In the 14-day studies (five mice per group), mortality occurred in mice fed 25,000 ppm, 50,000 ppm, or 100,000 ppm boric acid; hyperplasia and/or dysplasia of the forestomach was also seen in these dose groups. No compound-related gross pathologic or histopathologic effects were seen in male or female mice exposed at concentrations up to 12,500 ppm in feed. In the 13-week studies, groups of 10 male and 10 female mice were fed boric acid at concentrations up to 20,000 ppm; 8 male mice and 1 female mouse receiving 20,000 ppm and 1 male receiving 10,000 ppm boric acid died before the end of the studies. Male and female mice receiving 20,000 ppm boric acid weighed 23% and 18% less, respectively, than did the controls at the end of the studies. Testicular atrophy in 8/10 male mice, hyperkeratosis and acanthosis of the stomach in 8/10 male and female mice, and extramedullary hematopoiesis of the spleen in all male and female mice receiving 20,000 ppm boric acid indicated that the testis, stomach, and spleen were potential target organs in the 2-year studies. Based on these results, 2-year toxicology and carcinogenesis studies were conducted by feeding diets containing boric acid at concentrations of 0, 2,500, or 5,000 ppm to groups of 50 male and 50 female mice.

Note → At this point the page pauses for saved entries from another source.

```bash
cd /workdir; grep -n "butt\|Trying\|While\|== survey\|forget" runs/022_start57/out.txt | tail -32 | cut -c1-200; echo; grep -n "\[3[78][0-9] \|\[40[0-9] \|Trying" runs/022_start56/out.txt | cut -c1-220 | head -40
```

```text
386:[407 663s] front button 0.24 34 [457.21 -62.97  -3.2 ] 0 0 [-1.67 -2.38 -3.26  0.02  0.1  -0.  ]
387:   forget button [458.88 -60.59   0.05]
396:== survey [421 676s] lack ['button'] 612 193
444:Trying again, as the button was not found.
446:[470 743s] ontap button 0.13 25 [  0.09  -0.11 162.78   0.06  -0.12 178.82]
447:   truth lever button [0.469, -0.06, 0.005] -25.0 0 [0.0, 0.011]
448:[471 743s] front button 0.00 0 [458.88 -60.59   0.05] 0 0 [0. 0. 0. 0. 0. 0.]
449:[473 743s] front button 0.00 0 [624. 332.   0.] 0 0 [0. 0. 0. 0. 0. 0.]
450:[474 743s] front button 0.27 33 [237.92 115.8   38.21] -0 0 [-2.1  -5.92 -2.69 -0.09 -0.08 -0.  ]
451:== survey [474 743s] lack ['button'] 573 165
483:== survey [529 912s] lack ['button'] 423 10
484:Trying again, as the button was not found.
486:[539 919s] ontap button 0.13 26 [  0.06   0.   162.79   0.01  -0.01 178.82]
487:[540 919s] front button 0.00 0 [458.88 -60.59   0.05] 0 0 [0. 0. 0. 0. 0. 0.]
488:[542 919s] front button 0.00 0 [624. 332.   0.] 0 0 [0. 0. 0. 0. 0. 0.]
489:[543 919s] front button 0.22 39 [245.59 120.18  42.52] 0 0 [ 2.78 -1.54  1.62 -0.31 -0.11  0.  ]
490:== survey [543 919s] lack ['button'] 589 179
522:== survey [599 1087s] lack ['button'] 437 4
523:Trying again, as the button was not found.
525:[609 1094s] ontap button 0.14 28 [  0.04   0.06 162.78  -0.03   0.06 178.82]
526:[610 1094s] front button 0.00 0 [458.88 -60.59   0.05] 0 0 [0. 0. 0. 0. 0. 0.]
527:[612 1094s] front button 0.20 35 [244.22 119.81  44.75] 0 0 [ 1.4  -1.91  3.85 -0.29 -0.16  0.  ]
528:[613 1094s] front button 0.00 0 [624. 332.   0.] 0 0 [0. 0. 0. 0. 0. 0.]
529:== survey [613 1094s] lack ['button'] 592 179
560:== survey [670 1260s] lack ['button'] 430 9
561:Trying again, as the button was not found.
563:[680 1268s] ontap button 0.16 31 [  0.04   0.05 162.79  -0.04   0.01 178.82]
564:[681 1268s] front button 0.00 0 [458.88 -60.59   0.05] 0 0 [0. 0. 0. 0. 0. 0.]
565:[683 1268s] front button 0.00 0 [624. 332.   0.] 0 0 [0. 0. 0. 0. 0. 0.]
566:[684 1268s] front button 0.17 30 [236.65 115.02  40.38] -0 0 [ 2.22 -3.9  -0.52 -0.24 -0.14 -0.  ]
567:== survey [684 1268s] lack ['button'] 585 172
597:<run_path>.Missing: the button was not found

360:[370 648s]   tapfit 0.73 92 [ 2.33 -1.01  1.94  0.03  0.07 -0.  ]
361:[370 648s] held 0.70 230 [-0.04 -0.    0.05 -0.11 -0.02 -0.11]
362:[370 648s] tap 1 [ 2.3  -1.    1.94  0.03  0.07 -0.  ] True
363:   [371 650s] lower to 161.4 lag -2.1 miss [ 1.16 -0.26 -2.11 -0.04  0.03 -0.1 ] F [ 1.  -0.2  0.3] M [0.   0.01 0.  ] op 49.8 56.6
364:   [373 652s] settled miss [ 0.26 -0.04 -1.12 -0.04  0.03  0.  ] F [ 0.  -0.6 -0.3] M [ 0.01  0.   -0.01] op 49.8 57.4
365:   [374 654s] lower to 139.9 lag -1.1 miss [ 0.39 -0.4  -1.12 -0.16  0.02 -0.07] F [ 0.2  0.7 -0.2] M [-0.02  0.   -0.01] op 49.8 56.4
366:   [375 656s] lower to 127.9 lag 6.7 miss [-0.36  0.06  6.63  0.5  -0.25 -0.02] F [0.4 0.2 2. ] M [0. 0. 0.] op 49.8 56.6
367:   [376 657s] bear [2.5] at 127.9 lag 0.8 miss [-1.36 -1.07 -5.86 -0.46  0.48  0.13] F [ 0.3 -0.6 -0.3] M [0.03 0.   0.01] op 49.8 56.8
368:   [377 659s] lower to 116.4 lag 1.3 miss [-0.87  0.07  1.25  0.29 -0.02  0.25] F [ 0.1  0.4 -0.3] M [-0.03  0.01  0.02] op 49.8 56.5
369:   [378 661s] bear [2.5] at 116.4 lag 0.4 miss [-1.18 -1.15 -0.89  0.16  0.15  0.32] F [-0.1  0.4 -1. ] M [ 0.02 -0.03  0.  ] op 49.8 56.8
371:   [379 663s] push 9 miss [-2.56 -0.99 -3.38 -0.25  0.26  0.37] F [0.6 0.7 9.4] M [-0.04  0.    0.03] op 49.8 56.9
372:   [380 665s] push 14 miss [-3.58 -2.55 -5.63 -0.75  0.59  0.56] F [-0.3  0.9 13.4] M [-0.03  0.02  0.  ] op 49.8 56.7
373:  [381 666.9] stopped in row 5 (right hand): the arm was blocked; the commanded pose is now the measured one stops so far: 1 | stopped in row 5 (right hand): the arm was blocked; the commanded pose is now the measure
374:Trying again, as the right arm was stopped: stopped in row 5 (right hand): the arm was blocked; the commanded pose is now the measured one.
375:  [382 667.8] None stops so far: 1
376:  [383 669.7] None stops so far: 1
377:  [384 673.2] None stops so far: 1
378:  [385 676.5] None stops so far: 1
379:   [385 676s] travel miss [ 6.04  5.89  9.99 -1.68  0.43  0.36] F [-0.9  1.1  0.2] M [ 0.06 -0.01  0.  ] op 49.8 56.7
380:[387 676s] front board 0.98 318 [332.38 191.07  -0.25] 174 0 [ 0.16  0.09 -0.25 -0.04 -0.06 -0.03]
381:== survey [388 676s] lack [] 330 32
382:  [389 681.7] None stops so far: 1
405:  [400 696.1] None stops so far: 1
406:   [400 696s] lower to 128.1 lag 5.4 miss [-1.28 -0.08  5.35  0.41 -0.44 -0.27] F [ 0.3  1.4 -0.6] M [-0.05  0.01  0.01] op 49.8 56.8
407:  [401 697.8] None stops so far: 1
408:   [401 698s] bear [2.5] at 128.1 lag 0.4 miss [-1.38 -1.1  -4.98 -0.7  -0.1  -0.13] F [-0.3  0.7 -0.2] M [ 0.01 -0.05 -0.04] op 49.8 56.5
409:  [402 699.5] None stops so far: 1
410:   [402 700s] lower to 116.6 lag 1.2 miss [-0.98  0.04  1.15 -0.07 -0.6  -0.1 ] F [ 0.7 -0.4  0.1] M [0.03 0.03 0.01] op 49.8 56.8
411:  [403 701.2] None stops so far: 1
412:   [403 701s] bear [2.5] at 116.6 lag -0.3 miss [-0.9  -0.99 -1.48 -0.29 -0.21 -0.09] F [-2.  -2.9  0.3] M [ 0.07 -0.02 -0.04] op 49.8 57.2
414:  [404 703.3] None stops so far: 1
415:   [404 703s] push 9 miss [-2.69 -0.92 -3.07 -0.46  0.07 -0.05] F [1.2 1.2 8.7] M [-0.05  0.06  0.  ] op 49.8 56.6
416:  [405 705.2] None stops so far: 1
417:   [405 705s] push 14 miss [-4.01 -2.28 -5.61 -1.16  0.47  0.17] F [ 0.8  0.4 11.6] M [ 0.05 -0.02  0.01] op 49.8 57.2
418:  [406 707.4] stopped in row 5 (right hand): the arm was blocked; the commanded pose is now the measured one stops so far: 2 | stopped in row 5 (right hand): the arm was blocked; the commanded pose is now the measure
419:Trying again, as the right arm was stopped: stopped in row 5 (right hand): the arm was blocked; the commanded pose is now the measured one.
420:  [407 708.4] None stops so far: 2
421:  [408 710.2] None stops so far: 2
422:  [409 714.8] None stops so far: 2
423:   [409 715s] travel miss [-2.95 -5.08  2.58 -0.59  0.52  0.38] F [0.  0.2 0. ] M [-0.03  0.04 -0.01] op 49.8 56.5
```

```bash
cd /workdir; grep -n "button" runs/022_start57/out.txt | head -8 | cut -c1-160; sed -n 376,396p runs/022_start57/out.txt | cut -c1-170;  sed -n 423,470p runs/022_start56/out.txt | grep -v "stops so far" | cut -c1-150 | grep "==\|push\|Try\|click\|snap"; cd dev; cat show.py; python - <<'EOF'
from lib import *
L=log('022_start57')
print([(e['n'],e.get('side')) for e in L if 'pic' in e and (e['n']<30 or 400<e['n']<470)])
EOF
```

Survival of high dose male mice after week 63 and of low dose mice after week 84 was lower than that of the controls (final survival: control, 41; low dose, 30; high dose, 22), which may have reduced the sensitivity of the carcinogenicity study; the numbers of female mice (33; 33; 37) that survived to the end of the studies were considered adequate for toxicologic evaluation. Body weight gain was reduced in each sex after week 30; mean final body weights were 7% and 13% below control values for exposed male mice and 7% and 20% below those of controls for exposed female mice. No chemically related clinical signs were reported.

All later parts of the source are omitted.